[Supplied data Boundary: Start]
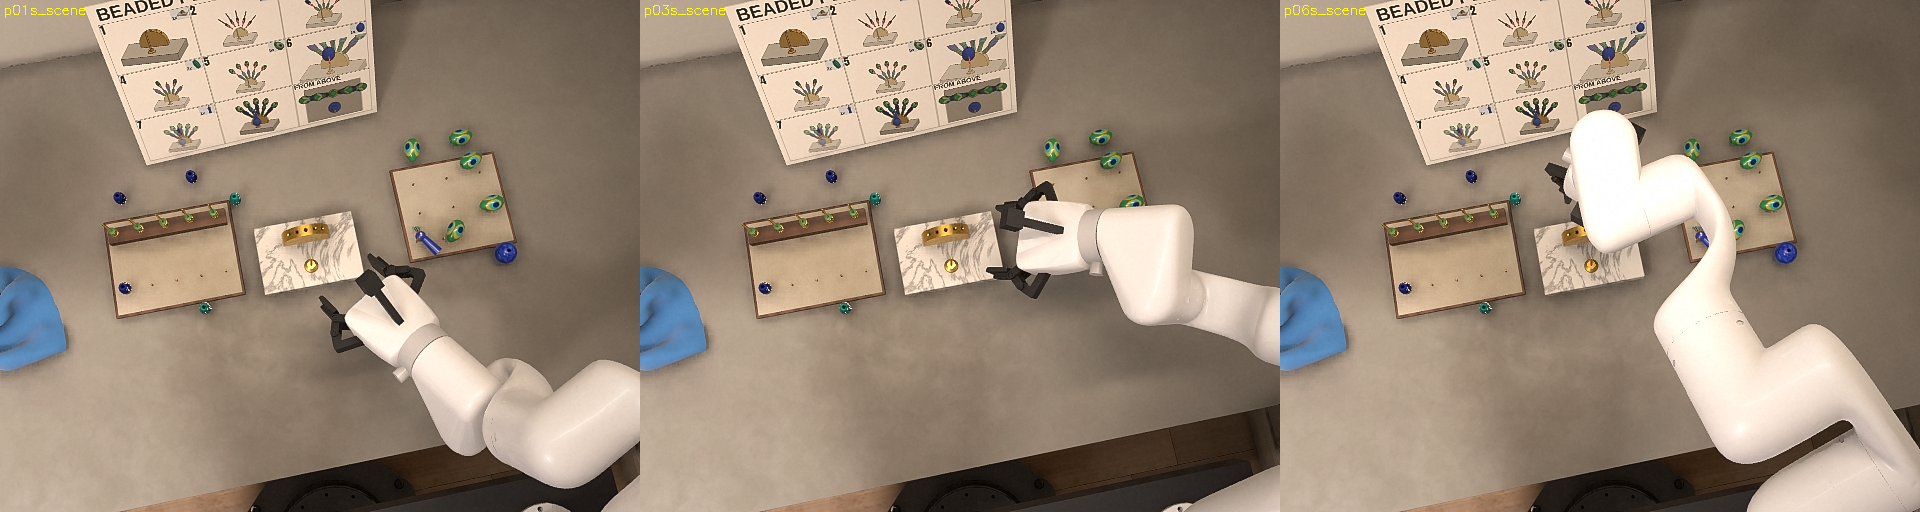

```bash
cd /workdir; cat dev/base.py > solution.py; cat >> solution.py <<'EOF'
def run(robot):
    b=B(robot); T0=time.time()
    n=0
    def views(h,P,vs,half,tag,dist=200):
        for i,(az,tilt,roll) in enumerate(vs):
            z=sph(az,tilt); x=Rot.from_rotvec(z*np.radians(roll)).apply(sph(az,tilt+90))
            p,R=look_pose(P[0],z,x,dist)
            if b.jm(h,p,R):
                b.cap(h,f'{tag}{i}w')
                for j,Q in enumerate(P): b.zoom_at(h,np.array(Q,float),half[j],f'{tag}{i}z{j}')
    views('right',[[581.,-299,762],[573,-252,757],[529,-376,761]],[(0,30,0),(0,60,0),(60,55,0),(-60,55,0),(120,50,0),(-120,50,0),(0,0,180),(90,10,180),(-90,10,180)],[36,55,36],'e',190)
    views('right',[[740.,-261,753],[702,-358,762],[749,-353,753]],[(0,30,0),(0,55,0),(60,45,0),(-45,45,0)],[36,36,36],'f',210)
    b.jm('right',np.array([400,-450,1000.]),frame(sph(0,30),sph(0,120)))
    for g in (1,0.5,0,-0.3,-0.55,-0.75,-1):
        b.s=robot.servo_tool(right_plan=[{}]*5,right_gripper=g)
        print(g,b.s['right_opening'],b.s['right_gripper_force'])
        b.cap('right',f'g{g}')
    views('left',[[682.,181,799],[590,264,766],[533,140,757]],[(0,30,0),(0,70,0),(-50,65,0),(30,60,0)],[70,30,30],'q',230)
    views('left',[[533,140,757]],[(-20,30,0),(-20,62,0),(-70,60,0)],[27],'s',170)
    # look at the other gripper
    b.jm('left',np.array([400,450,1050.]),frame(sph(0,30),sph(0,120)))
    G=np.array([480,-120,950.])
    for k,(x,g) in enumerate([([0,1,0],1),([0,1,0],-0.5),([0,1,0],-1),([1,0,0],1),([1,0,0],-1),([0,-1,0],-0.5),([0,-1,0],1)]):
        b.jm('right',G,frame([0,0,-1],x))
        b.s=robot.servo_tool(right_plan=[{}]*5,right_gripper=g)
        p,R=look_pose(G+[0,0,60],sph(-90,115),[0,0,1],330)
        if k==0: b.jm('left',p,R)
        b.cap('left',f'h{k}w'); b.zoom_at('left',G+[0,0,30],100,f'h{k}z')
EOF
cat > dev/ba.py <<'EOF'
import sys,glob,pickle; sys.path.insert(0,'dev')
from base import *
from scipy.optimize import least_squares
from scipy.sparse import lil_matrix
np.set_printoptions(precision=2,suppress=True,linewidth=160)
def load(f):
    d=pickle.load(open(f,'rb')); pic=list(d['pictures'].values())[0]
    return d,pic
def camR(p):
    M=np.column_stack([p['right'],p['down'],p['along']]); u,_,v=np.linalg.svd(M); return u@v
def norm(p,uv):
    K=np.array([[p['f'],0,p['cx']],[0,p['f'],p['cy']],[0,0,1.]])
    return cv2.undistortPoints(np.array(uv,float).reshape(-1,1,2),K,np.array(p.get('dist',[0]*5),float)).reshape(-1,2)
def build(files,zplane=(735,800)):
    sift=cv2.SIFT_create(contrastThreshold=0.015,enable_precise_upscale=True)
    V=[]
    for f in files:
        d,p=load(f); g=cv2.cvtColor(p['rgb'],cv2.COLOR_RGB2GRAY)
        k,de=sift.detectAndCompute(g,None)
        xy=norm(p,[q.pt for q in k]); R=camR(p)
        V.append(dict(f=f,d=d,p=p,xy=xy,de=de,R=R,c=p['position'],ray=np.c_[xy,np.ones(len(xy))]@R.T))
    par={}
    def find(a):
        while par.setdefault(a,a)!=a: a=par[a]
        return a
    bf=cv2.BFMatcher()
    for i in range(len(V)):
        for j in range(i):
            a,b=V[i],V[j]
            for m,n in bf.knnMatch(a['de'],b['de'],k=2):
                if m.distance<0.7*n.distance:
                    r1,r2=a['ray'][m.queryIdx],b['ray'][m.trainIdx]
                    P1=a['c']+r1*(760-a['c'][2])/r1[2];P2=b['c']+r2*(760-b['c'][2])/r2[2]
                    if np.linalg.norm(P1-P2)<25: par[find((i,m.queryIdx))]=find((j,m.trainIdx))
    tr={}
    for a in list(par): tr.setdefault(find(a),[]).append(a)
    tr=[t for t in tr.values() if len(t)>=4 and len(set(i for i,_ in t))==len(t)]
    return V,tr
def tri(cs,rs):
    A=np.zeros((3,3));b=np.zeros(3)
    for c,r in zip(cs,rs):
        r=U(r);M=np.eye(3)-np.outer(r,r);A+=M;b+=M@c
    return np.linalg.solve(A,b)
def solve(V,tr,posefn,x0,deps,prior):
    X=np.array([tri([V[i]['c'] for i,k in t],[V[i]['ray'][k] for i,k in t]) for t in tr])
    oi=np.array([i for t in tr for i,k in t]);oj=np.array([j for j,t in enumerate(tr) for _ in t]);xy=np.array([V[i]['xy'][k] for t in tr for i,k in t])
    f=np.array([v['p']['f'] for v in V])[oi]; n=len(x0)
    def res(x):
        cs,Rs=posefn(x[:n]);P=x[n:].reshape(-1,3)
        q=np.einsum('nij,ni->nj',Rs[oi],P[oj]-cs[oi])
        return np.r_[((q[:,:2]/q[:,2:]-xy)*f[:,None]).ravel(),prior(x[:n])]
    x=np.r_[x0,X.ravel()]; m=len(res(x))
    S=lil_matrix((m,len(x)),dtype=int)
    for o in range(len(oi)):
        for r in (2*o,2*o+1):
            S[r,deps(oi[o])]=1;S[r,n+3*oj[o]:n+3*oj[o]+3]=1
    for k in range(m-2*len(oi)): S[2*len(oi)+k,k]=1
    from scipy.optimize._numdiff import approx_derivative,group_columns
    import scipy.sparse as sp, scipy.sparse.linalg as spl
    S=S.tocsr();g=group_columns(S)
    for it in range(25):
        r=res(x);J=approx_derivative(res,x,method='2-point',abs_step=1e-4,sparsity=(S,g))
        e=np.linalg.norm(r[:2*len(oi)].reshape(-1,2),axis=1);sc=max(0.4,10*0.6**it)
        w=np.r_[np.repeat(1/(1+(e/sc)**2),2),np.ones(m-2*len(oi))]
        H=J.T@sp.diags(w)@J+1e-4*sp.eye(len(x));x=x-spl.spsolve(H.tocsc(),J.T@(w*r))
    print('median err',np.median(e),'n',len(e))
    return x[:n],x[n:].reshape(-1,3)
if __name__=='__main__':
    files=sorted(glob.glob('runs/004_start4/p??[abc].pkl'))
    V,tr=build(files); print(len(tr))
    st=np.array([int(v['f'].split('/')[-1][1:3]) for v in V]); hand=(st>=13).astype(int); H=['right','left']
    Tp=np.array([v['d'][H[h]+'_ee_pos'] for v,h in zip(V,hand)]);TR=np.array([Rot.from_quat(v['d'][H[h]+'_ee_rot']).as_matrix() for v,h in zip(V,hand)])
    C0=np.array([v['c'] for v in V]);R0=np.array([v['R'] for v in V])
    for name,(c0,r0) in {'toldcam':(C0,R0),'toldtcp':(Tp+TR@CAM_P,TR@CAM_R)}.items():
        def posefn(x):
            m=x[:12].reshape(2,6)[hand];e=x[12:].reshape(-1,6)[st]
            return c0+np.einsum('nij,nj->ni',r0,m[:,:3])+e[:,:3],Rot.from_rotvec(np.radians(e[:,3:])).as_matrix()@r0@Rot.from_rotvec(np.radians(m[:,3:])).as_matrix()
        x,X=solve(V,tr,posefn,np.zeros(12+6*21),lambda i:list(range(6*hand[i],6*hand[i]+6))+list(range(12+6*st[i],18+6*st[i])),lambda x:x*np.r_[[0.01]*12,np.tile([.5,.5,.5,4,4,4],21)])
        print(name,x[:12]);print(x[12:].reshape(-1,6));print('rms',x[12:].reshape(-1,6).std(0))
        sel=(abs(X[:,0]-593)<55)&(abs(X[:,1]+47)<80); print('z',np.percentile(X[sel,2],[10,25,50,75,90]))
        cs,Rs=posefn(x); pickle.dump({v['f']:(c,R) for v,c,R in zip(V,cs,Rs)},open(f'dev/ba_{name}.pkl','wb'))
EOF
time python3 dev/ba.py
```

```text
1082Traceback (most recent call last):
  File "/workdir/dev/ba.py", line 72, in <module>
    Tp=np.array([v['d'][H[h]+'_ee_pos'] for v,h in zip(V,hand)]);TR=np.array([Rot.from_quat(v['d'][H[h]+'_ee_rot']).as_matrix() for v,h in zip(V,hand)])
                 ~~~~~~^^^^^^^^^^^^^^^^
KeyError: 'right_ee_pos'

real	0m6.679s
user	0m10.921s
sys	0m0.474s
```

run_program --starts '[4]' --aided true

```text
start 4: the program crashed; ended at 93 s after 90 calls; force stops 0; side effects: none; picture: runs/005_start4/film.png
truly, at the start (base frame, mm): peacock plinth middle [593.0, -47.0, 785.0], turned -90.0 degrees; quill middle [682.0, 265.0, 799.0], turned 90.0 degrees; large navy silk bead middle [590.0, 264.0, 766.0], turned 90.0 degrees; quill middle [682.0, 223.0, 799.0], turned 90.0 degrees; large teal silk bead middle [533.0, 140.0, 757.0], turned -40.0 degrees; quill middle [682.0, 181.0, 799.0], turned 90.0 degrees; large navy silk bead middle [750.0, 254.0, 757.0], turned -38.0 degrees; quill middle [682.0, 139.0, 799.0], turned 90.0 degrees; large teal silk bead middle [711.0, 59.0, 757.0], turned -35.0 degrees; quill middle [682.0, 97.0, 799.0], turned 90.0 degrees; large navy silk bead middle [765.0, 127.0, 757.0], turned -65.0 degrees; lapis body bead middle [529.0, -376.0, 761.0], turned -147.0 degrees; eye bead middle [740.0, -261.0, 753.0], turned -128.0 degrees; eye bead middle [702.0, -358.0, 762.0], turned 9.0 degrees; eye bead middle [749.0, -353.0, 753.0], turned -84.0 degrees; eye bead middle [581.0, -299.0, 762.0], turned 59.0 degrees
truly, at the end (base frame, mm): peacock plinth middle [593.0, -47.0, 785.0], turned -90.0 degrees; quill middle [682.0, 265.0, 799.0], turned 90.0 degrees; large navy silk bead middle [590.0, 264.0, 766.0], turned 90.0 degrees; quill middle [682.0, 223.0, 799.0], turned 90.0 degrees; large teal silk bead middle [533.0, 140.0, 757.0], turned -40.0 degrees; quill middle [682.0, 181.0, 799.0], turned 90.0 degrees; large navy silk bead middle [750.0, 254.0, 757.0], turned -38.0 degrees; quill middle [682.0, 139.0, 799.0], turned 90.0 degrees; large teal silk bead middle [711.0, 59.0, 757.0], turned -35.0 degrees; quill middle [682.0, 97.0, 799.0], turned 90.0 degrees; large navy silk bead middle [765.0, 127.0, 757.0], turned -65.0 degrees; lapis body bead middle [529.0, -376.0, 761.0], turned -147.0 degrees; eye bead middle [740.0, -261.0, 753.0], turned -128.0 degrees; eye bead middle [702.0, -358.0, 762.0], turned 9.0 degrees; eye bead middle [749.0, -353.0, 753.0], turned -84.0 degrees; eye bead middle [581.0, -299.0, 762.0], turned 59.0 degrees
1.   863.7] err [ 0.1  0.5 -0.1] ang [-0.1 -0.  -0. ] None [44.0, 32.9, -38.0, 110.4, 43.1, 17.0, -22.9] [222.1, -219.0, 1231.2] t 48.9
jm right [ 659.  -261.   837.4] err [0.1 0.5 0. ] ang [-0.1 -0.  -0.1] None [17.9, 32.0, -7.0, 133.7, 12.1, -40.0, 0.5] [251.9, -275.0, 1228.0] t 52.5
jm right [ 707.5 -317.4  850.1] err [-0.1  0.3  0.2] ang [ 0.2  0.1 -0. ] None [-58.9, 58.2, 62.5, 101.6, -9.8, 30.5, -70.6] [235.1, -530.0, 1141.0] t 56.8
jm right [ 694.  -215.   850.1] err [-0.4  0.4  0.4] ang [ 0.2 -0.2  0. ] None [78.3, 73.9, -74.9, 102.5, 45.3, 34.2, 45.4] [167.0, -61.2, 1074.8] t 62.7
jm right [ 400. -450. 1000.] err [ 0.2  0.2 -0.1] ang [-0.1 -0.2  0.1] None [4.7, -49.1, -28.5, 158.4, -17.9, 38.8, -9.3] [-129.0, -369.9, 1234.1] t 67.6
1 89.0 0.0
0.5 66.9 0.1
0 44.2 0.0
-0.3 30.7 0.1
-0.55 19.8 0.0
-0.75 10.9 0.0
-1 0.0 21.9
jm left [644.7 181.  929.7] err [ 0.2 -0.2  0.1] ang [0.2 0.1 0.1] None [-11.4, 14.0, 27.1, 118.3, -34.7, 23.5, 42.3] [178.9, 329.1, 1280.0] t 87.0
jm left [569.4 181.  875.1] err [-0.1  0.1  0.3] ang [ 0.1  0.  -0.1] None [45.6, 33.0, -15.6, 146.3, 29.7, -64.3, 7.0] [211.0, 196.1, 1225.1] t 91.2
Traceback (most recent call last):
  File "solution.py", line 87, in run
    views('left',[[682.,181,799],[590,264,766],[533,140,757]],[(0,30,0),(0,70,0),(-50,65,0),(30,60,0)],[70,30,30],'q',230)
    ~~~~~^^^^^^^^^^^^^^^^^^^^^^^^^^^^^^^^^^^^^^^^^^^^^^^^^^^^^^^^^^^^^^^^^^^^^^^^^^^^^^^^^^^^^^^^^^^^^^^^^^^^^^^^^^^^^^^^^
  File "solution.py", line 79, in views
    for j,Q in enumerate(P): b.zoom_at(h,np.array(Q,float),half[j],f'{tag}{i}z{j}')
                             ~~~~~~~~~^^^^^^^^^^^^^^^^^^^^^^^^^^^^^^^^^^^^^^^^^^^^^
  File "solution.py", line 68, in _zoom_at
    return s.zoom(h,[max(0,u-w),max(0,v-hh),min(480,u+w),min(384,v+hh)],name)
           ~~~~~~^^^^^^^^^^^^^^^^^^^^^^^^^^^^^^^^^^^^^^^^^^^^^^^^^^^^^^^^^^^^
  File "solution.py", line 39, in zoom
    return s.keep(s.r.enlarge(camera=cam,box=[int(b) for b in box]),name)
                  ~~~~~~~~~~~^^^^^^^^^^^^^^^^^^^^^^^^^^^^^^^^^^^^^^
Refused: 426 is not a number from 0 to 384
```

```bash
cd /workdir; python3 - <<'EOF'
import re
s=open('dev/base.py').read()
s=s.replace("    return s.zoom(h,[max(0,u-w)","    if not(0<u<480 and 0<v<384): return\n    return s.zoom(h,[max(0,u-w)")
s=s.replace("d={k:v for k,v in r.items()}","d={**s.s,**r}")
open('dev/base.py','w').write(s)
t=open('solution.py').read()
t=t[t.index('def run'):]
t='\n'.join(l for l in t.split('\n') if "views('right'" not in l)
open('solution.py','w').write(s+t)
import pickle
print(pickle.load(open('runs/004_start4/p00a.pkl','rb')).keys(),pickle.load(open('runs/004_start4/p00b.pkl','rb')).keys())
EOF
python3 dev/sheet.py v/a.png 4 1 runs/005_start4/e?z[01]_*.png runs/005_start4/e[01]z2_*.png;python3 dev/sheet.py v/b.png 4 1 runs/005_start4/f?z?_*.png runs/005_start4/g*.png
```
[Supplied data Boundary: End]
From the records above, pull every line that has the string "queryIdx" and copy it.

                    r1,r2=a['ray'][m.queryIdx],b['ray'][m.trainIdx]
                    if np.linalg.norm(P1-P2)<25: par[find((i,m.queryIdx))]=find((j,m.trainIdx))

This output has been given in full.